HER2-positive early breast cancer

In HER2-positive early breast cancer, there is still no sign of a benefit of immunotherapy.

In Impassion050, atezolizumab with neoadjuvant dose-dense doxorubicin/cyclophosphamide-paclitaxel and pertuzumab-trastuzumab for high-risk, HER2-positive early breast cancer did not increase pCR rates versus placebo in the intent-to-treat or PD-L1-positive populations. In an update of the APHINITY trial, the OS benefit observed with pertuzumab was limited to those with node-positive disease. An update of KAITLIN found no benefit to replacing standard of care trastuzumab plus chemotherapy with T-DM1 in high-risk HER2-positive early breast cancer.

The WSG-ADAPT-HER2+/HR- trial showed good survival rates in patients with a pCR after de-escalated trastuzumab plus pertuzumab with or without weekly paclitaxel, and that omission of further chemotherapy did not affect invasive disease-free survival in patients with a pCR. The study authors concluded that 12 weeks of weekly paclitaxel plus dual HER2 blockade could be an efficacious de-escalated neoadjuvant regimen in patients with HR-negative, HER2-positive early breast cancer with high pCR rates and good 5-year outcomes.


ER-positive early disease

In the realm of ER-positive early breast cancer, a meta-analysis by the Early Breast Cancer Trialists’ Collaborative Group found that an aromatase inhibitor is superior to tamoxifen on the risk of breast cancer recurrence, with no difference in OS, in premenopausal women receiving ovarian suppression.

“It really depends on the baseline risk, whether you treat with an aromatase inhibitor or not in, most of all, young women,” said Prof. Kok. Other data from ASTRRA released this year confirm that adding ovarian suppression improves disease-free survival in the premenopausal setting.

Examination of data from MINDACT found that an ultralow-risk 70-gene signature predicts superior distant metastasis-free interval and breast cancer-specific survival when compared with those with low-risk tumors, perhaps identifying a subset of patients who could be candidates for further de-escalation of treatment.

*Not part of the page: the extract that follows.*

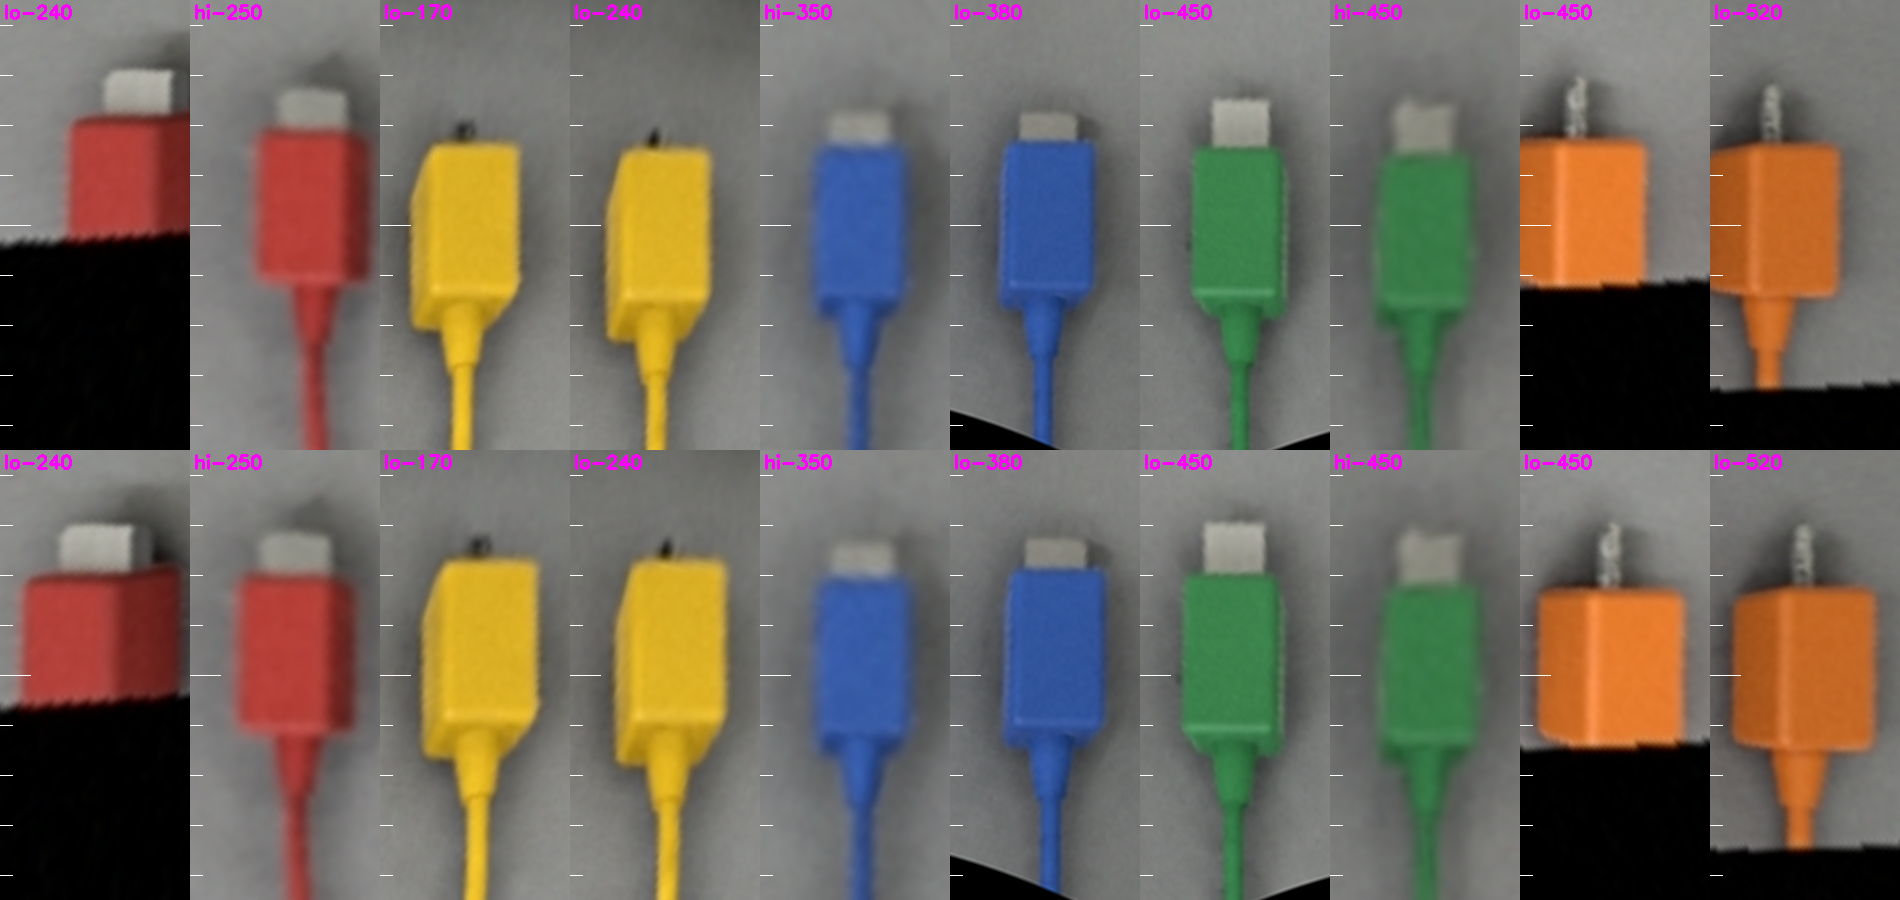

In women >70 years old with a high genomic grade index enrolled in the ASTER study, a small benefit on 4-year OS was found with chemotherapy added to endocrine therapy after surgery for ER-positive HER2-negative breast cancer when the data were analyzed on a per protocol basis; the primary analysis, on an intent-to-treat population, found no significant benefit but there was 21% nonadherence in the chemotherapy arm.